『花束みたいな恋をした』は生々しすぎて泣けない。
今回は、2021年1月に公開された映画『花束みたいな恋をした』を久しぶりに観て(3回目)思ったことを書いていく。
※資格試験を終え、酒を飲みながら書いた論理性も新奇性もない文章なので、心と時間の余裕がある方だけ読み進めてください。
この間、友人と遊ぶ日を決めた。その日がなんか気になって、
何の日だっけと考えていたら、思い出した。
山根麦(菅田将暉)と八谷絹(有村架純)が付き合い始めたのは2015年。まだみんな有線イヤホンを使っていて、きのこ帝国が人気になっていたあの頃、ぼくもその後3年間続くことになる、彼女ができて...
というように、『花束みたいな恋をした』は、観る人にその物語を、自分の物語に見せる仕掛けがいくつもされていて、すごい。
とにかく、権利の問題でふつうは映画の中で出せないような固有名詞(楽曲、書籍、映画、TV番組など、名前だけではなく実物も)がふんだんに使われていて、観ている方にとっても、「あー、そんなときだったな」と同じ世界に没入させるいい仕掛けになっていた。

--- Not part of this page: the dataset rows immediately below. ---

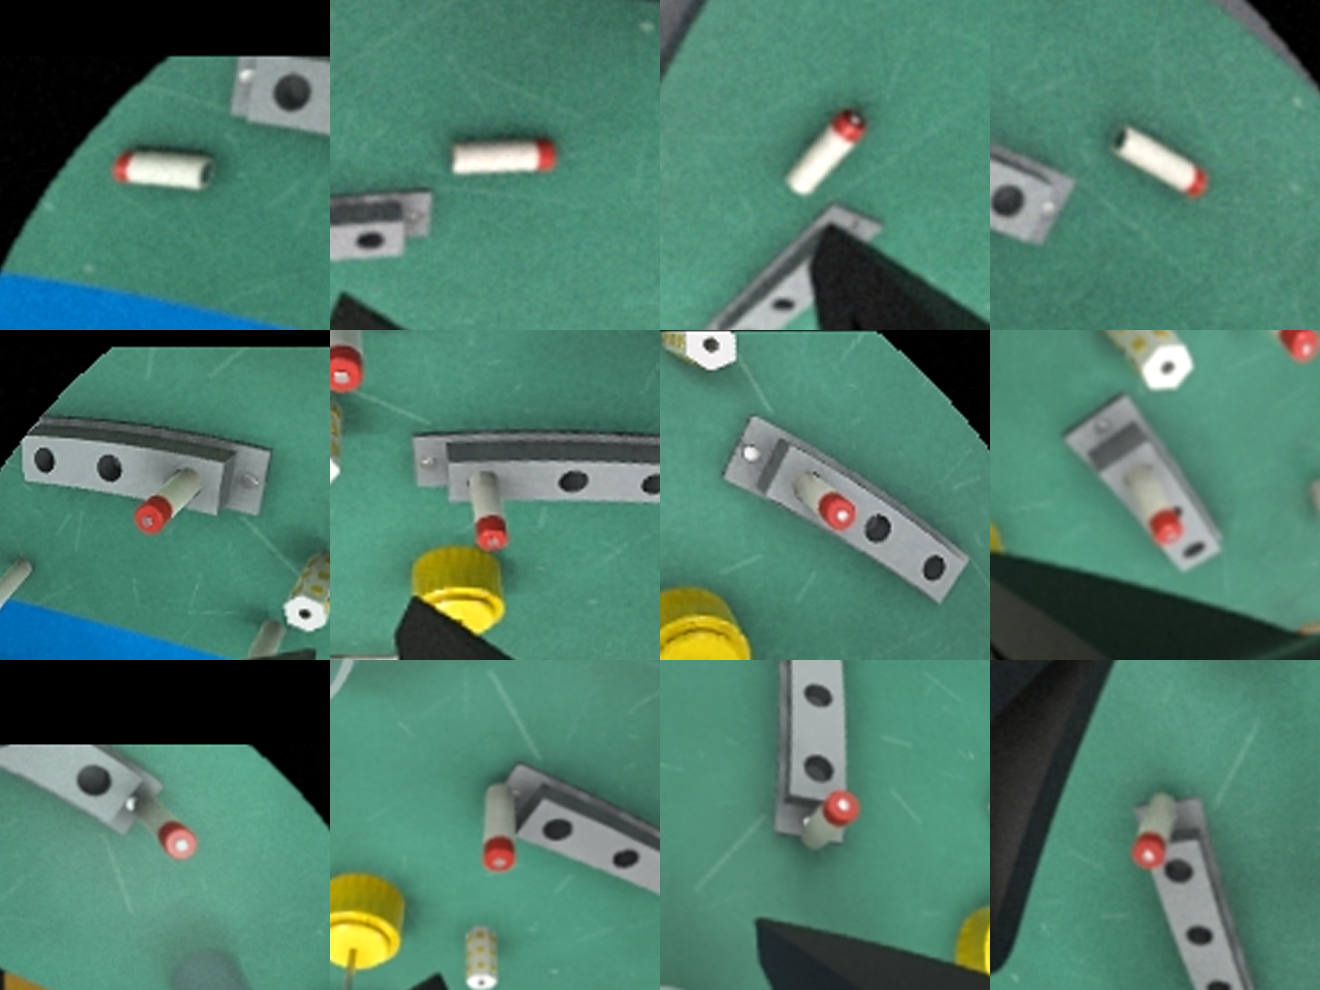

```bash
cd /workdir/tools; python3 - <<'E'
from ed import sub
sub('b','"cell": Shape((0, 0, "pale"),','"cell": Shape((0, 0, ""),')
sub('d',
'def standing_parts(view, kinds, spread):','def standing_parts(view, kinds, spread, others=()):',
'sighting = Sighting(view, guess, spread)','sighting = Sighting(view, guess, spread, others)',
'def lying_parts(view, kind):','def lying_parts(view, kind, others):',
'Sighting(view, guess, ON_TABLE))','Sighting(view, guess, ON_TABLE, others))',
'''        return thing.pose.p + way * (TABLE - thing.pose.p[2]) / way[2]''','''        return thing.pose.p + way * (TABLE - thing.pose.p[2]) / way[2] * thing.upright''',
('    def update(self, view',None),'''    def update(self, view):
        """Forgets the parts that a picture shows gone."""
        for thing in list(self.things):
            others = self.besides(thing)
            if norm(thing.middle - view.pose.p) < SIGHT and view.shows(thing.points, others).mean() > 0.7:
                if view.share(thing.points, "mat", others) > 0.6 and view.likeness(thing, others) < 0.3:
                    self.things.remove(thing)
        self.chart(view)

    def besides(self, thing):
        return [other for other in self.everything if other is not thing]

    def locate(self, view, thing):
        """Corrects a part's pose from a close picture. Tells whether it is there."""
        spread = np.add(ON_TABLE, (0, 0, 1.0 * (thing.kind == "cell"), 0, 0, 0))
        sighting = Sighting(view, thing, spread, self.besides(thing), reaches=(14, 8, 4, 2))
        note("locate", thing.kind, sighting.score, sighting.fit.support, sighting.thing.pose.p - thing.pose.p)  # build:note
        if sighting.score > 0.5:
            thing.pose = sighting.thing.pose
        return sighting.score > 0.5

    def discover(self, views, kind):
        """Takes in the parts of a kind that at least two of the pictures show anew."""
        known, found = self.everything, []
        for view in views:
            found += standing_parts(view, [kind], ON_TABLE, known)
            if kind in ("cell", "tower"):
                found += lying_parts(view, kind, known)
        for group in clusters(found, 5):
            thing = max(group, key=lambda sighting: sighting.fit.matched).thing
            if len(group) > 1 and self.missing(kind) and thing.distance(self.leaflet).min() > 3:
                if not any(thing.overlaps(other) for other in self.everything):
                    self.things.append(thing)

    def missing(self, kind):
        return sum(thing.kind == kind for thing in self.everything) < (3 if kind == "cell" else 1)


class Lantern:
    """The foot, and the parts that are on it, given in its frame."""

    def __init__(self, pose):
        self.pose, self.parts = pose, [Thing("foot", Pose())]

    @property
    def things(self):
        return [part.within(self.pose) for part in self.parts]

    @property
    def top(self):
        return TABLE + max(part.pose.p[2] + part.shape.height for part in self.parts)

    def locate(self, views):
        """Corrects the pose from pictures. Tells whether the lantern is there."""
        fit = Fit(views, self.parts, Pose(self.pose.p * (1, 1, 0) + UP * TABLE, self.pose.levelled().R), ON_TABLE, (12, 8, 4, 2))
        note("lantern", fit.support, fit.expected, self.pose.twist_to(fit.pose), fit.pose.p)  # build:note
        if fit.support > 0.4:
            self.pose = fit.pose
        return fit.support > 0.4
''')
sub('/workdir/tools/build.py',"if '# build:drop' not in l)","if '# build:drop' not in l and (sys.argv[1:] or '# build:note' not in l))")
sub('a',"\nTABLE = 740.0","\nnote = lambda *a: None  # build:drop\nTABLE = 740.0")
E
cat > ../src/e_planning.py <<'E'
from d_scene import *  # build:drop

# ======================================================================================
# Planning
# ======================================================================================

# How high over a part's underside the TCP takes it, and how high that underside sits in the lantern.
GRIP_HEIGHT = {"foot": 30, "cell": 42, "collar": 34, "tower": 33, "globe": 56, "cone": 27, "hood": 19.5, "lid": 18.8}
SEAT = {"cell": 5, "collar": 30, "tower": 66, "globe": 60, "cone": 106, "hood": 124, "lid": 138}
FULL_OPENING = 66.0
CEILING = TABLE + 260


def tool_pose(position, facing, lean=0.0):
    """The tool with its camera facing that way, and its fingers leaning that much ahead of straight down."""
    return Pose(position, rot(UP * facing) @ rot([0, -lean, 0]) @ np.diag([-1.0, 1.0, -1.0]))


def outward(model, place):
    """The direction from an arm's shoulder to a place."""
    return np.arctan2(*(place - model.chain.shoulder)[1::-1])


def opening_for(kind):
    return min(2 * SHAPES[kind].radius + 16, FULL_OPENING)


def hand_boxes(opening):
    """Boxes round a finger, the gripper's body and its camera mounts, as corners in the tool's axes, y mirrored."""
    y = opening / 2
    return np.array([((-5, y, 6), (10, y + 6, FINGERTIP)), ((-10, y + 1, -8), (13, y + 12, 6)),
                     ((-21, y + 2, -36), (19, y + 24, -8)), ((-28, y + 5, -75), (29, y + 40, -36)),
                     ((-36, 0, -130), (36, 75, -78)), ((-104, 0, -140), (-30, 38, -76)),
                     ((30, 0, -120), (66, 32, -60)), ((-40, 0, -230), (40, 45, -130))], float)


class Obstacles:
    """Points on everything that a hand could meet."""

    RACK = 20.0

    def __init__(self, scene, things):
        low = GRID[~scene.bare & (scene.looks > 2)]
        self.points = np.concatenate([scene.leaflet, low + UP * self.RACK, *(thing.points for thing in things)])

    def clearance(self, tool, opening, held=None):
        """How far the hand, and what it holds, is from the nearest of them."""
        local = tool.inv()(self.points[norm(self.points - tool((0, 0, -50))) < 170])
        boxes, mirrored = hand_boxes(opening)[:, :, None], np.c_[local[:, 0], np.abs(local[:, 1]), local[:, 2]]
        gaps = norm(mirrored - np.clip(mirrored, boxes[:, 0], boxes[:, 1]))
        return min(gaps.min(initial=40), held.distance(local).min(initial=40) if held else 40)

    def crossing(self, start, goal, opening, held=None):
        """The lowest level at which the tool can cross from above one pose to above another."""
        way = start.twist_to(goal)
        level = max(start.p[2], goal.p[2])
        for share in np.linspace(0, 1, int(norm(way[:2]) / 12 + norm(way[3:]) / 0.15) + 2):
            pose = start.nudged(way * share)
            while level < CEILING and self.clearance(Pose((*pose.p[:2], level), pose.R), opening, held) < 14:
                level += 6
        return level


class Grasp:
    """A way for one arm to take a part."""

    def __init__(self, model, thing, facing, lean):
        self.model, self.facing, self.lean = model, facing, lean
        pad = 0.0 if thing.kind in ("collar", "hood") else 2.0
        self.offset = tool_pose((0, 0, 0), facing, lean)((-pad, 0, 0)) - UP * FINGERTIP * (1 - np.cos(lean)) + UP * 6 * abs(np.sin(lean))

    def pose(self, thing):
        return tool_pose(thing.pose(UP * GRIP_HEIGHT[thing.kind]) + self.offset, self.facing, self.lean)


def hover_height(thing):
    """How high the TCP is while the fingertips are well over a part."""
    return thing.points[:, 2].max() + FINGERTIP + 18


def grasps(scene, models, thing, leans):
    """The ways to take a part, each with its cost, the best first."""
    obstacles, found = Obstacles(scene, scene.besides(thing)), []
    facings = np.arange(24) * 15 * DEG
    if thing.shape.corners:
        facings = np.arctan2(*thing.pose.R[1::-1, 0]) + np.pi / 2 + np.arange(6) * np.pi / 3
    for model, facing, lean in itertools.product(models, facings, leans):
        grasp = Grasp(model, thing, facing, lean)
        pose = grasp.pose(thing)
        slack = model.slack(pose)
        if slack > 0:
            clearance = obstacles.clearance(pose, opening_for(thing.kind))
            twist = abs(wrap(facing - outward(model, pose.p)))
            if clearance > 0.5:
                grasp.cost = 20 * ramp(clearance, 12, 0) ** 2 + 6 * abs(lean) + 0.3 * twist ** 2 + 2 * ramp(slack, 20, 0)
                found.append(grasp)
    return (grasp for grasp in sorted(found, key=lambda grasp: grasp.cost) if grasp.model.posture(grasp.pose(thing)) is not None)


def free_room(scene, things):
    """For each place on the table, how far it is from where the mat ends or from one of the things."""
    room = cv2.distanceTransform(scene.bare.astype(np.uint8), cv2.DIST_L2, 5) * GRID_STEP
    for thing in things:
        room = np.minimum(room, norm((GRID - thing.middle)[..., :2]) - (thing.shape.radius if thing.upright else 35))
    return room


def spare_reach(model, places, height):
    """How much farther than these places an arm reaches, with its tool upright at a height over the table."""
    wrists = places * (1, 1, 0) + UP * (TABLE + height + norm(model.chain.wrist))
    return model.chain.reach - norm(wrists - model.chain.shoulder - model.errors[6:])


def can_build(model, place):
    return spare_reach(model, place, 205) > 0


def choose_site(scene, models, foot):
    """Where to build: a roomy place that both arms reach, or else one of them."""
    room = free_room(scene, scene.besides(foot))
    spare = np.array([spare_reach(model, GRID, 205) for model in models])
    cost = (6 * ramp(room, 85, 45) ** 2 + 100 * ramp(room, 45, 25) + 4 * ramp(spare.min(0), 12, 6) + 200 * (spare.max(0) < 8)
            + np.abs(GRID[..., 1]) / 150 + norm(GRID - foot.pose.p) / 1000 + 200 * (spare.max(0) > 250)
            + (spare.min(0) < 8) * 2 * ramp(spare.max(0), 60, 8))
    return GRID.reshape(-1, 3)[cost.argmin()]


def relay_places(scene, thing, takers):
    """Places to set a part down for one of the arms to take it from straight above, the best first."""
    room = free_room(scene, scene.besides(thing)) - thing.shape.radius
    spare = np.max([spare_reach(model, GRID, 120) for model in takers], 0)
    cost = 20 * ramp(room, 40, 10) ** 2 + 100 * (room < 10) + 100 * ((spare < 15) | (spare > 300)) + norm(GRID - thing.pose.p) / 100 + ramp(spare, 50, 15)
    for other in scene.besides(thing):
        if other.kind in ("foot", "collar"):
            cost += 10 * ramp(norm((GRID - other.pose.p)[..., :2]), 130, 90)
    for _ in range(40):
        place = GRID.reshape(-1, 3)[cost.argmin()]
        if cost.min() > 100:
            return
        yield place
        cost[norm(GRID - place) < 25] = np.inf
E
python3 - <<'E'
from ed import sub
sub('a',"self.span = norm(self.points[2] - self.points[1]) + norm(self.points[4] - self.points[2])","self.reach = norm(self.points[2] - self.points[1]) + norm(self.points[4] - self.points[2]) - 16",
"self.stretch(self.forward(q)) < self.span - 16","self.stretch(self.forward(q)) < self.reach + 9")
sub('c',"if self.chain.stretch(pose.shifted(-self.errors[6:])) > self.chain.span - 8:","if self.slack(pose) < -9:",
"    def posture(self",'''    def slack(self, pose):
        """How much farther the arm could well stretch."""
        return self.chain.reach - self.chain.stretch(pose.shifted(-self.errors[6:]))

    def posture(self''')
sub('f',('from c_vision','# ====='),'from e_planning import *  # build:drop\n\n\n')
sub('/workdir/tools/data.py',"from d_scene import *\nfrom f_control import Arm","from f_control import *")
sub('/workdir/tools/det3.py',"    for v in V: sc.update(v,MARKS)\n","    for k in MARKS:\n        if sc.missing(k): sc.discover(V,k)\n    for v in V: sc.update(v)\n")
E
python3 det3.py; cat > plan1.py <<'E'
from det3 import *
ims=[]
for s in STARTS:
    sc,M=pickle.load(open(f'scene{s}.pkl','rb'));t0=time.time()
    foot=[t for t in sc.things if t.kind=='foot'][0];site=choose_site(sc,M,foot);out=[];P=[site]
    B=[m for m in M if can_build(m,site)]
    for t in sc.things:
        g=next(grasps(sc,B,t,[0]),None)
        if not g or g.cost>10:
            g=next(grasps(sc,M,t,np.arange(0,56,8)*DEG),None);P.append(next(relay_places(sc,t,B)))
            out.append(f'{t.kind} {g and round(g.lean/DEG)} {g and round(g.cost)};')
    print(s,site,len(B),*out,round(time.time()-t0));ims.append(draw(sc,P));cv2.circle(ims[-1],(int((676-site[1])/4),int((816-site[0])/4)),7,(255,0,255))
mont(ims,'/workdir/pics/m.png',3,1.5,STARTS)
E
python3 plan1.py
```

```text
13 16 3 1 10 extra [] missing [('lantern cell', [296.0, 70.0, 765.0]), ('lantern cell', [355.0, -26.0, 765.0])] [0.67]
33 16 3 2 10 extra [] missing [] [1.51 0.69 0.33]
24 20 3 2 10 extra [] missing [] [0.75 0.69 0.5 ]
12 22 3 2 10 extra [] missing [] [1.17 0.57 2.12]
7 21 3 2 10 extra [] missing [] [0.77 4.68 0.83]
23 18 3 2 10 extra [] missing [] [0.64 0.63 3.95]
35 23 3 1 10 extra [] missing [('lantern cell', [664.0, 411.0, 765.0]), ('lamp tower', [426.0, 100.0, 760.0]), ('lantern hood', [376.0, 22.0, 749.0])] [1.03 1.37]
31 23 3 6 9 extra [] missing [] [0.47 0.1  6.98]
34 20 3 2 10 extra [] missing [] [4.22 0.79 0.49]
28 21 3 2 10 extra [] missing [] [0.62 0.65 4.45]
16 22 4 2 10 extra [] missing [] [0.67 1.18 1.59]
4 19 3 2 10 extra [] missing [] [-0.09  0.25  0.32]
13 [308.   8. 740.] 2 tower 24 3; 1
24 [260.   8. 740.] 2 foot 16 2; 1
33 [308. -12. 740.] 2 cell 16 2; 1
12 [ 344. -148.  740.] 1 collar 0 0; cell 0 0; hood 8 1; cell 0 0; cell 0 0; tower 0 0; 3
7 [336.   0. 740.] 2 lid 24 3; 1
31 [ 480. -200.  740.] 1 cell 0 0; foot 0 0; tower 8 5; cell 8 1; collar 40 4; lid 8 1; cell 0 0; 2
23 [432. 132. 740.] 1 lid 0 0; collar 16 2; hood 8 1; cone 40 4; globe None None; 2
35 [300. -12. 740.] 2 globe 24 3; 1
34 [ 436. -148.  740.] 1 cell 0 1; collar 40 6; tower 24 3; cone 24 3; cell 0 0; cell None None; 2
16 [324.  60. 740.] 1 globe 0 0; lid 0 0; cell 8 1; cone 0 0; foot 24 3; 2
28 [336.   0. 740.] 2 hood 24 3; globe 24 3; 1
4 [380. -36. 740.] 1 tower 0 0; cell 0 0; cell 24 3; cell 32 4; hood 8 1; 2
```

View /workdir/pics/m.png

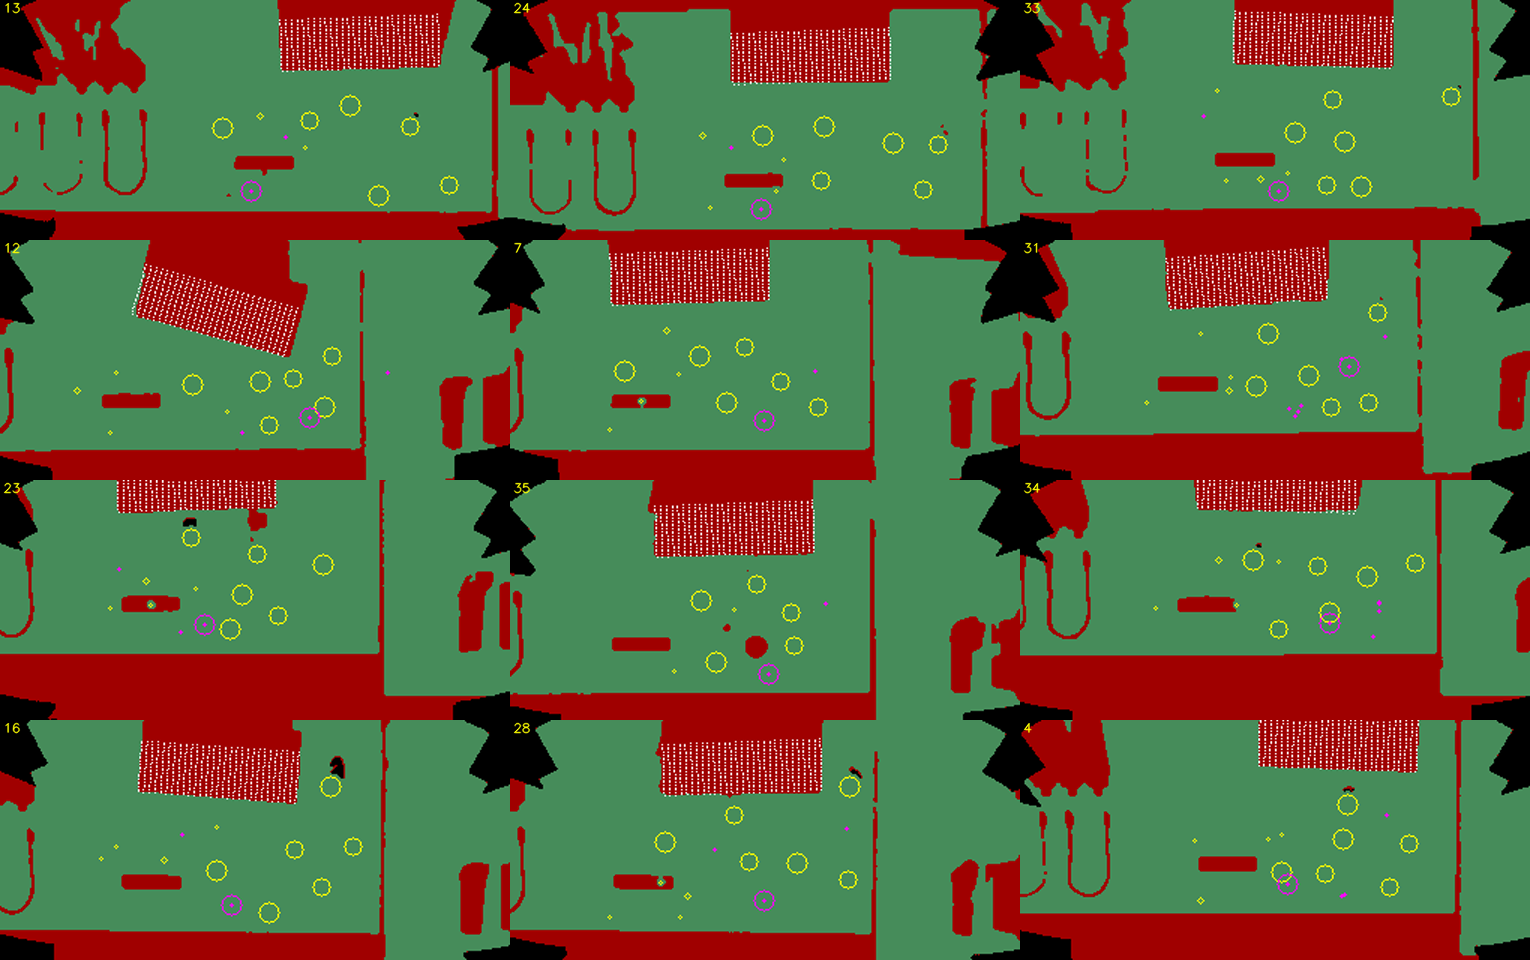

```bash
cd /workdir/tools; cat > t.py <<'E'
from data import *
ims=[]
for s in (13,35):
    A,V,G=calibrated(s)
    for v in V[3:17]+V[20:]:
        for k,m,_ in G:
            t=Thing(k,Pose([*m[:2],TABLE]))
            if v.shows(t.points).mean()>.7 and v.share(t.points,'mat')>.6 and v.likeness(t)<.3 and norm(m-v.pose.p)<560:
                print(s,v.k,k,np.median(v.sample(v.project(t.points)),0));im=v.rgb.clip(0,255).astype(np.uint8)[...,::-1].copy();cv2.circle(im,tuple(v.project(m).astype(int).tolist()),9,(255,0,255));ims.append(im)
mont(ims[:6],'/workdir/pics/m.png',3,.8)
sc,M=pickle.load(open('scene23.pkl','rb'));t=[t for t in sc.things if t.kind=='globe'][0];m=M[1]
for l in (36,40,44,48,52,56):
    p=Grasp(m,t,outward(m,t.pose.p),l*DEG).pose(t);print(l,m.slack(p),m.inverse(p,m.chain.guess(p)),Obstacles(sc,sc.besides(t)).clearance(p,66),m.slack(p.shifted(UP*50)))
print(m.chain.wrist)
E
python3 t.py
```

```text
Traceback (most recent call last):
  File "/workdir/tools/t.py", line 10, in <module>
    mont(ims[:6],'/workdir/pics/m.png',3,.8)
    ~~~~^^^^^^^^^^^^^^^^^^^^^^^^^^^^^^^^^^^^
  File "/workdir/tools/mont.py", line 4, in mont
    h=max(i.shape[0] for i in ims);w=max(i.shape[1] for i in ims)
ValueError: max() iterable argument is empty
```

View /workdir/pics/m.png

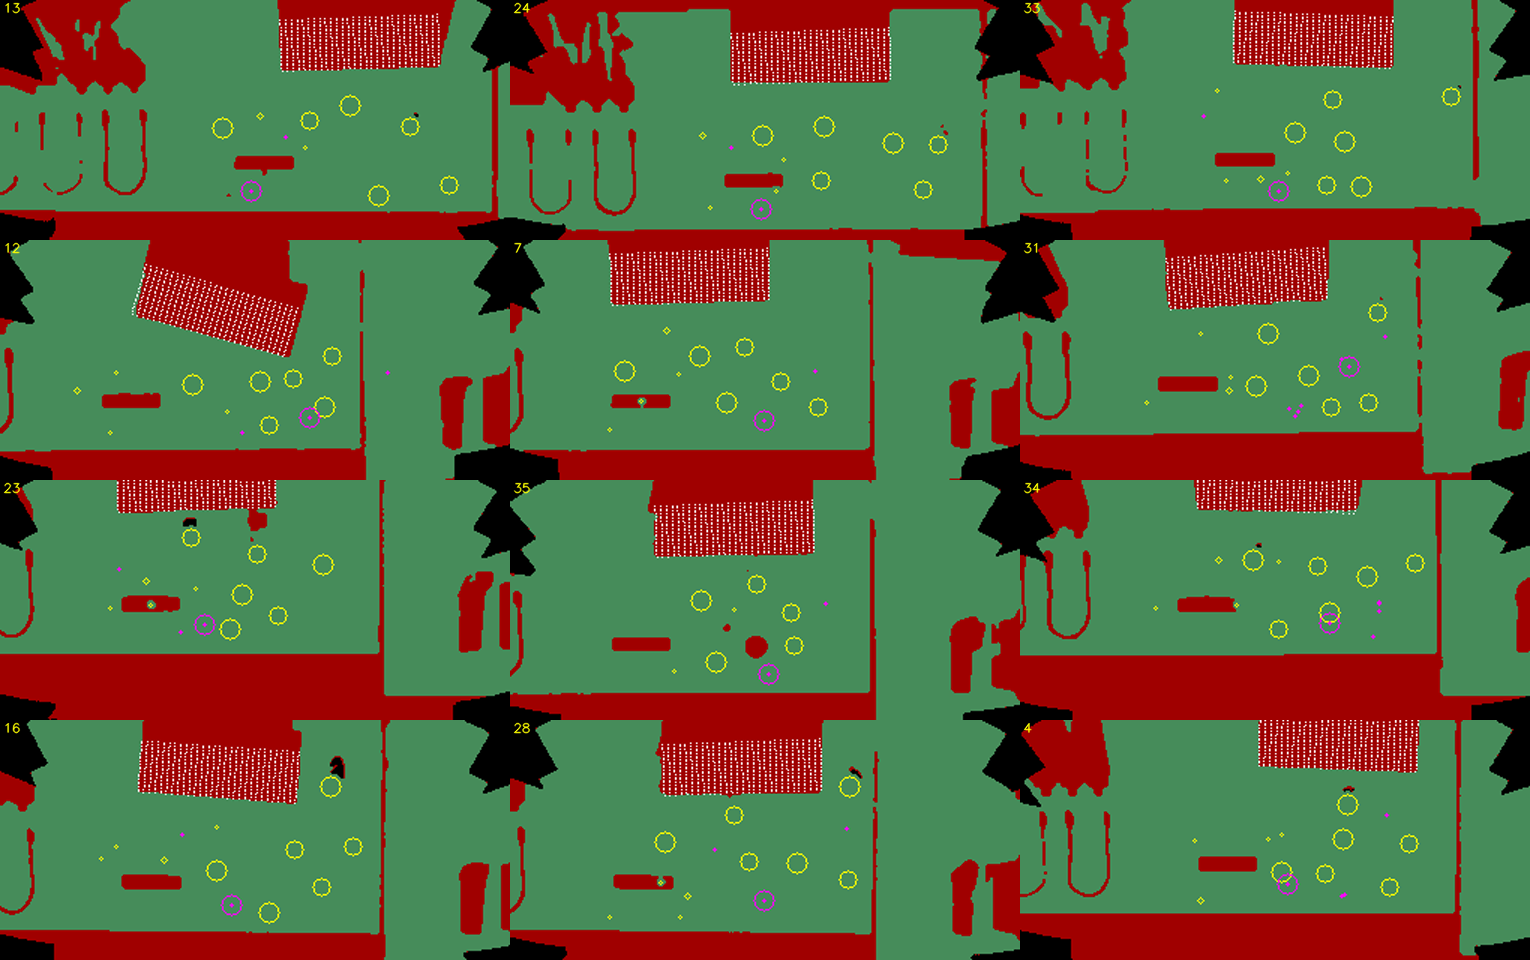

また、物語の内容も、そこらへんに転がっていそう(に思える)なものになっている。
ざっくりこの話の内容を書くと、
・夢を持っていた若者が社会に押しつぶされて、現実に向き合わざるを得なくなり、
その対応の仕方の違いによって2人がすれ違ってしまう話。
麦(菅田将暉):夢を捨てて現実に向き合う。
絹(有村架純):夢を捨てずに希望を持ち続ける。
・「恋愛」という理想が、「社会」という現実に侵食されていく話。
・「学生のときの恋愛と、社会人の恋愛って違うよね~。」
→「学生のときみたいな恋愛なんてもうできないよね~。」
こんな感じを見て、わかる通り、
世の中にありふれてありふれて、こすられにこすられすぎたテーマである。
あまり明るいテーマではないので、映画にするときは、
無理やりハッピーエンドにしたり、終わりを描かなかったりするものが多いんだけれど、この映画は終わるところまでしっかり細部まで描いていて、生々しい。
だからこそ泣けない。
『ラ・ラ・ランド』はあんなに泣けるぼくが、泣けないのだ。
でも、恋愛に対する考え方っていうのはこの2作品は共通している部分があると思っていて(というより、ぼくが同じ見方をしているのかもしれない。)、
それは、「良いとか悪いとか、めでたいとか悲しいとかじゃなくて、思い出は思い出として心の奥の方に置いておこう。」というスタンスである。
「花束みたいな恋をした」のタイトルの意味の考察に
「『花束を捨てる場所を探す男と、花束を飾る場所を探す女』、という皮肉」というものをネットで見つけたけれど、
「花束のようにきれいで、しかしすぐ枯れてしまうように儚い贈り物をもらった」くらいにぼくは考えている。